If that's what you feel, then fair enough. That is a shame though, as i think that has got in the way of what the article is attempting to achieve

IndigoBell · 27/03/2011 10:03

MigratingCocounuts - but the converse is also true. Please also give some consideration to those who are needlessly suffering from Asthma, ASD, ADHD, Dyspraxia, Dyslexia.....

On both sides terrible mistakes have been, and are being, made.

I very strongly agree with mrz, that these articles are more often used to ridicule parents and make them feel bad, then to try and improve scientific research.

Even on the SN board which is normally so supportive 'bad science' is quoted every so often. When it really, really shouldn't be.

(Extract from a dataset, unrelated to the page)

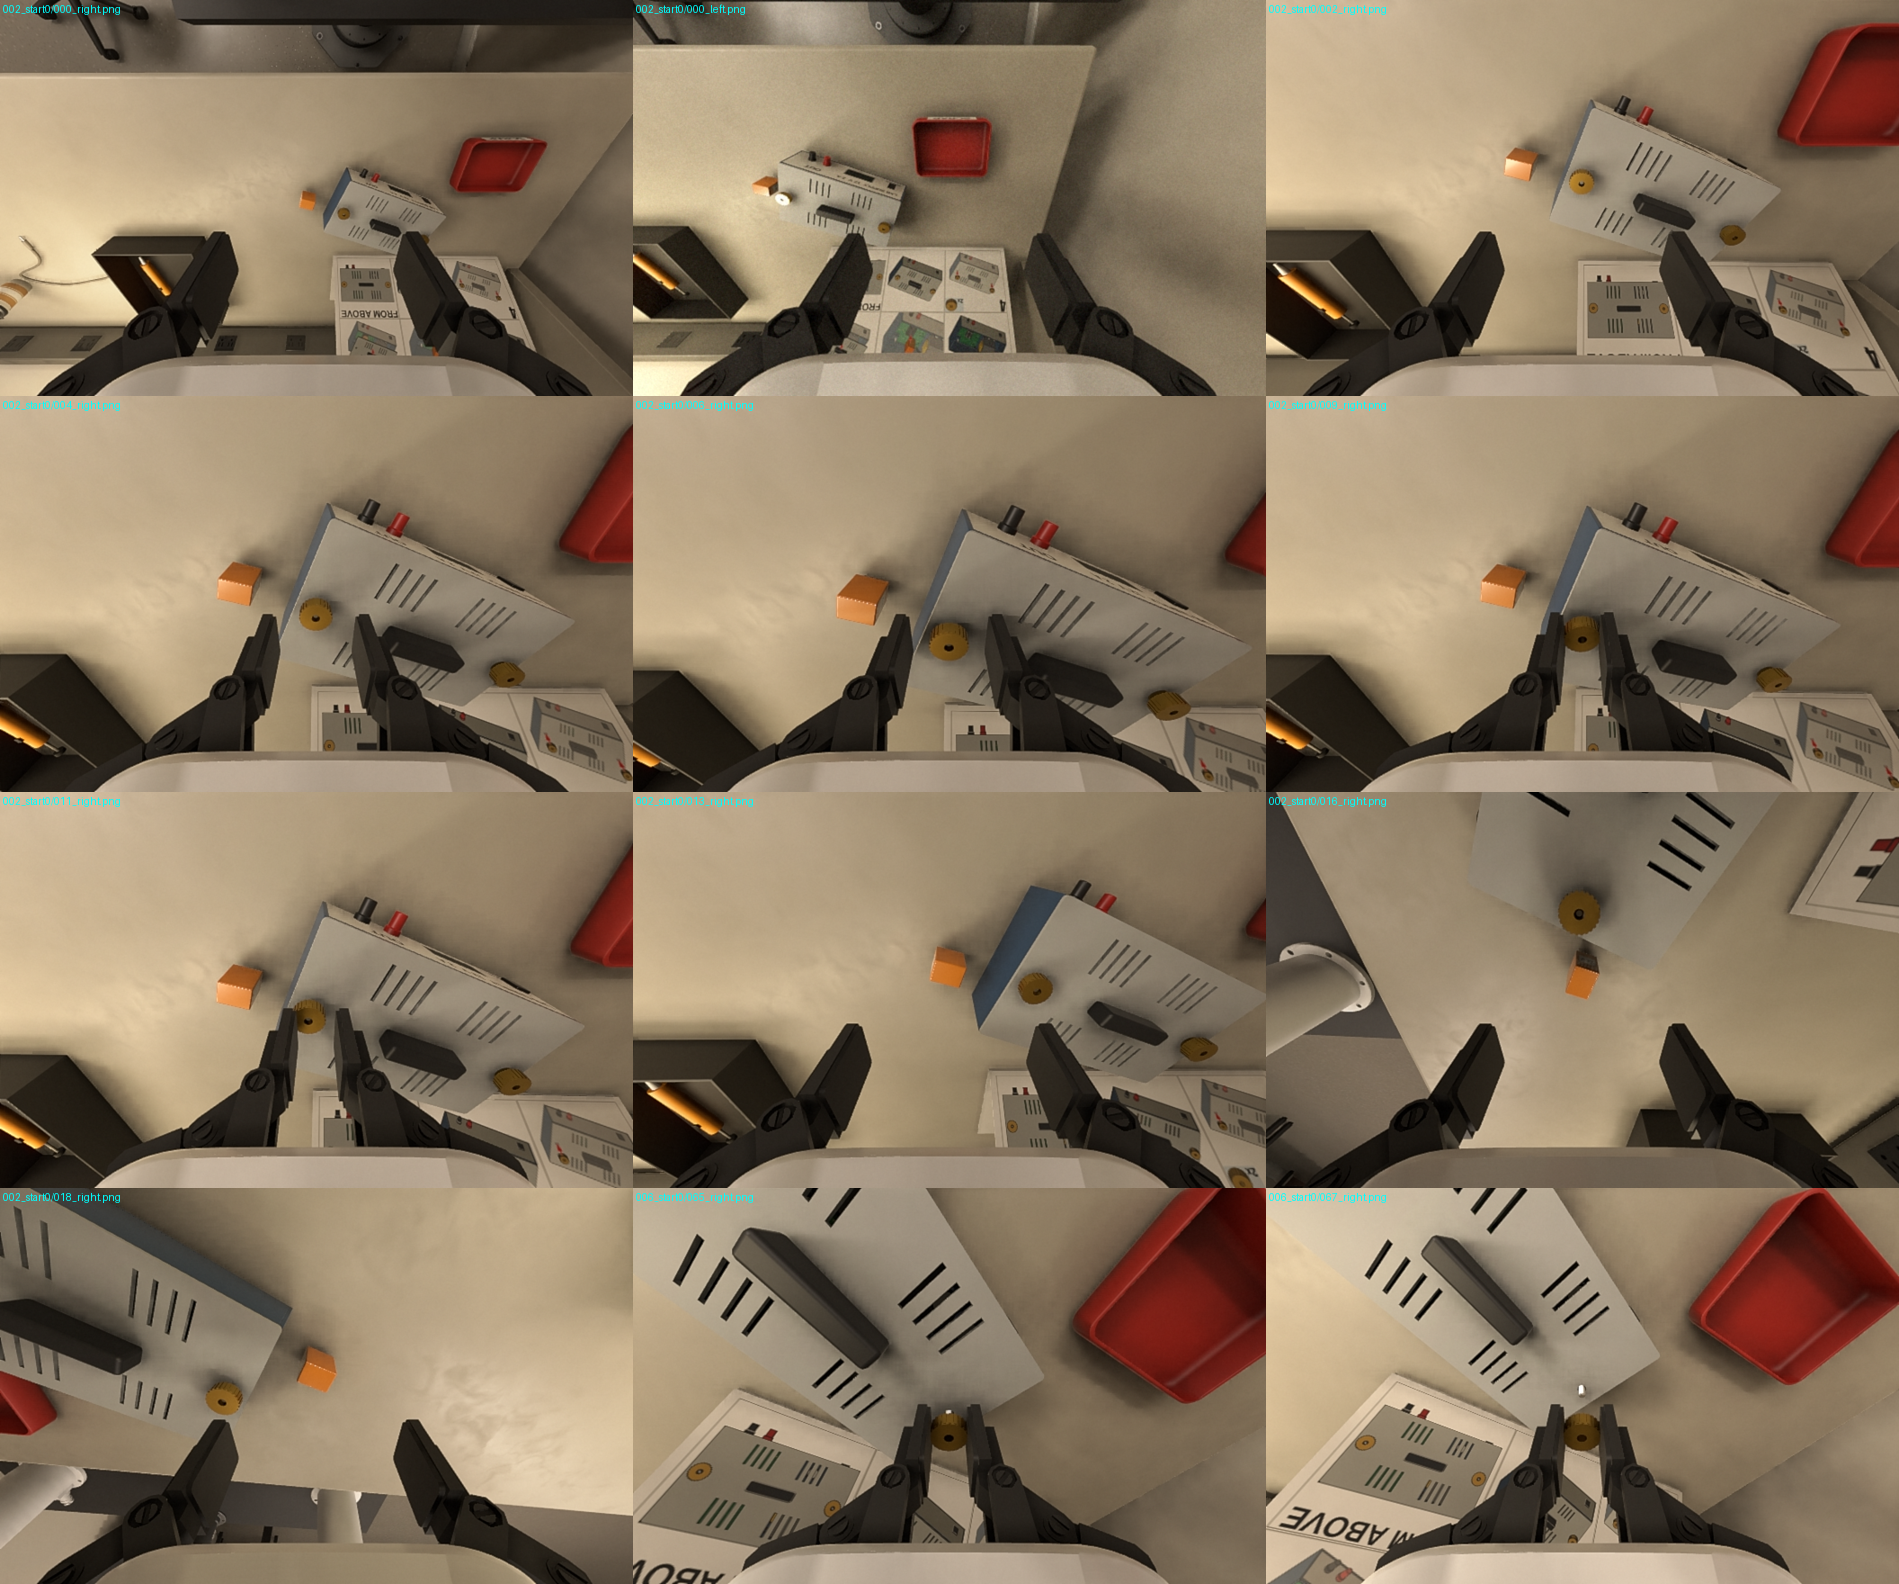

MigratingCoconuts · 27/03/2011 19:20

I respect you both hugely but I am feelling that we have reached the end of this little debate and will have to leave disagreeing. Thank you for your points of view though.

I don't believe I have ever personally ridiculed anyone for trying something they believe will help nor have I said anything on this thread about disagreeing with that part of your posts.

However, I will always support scientific rigor before a claim can be taken as proven and that for me is the key. I loathe it when the 'its scientifically proven' claim is used falsely, especially if it is for marketing purposes.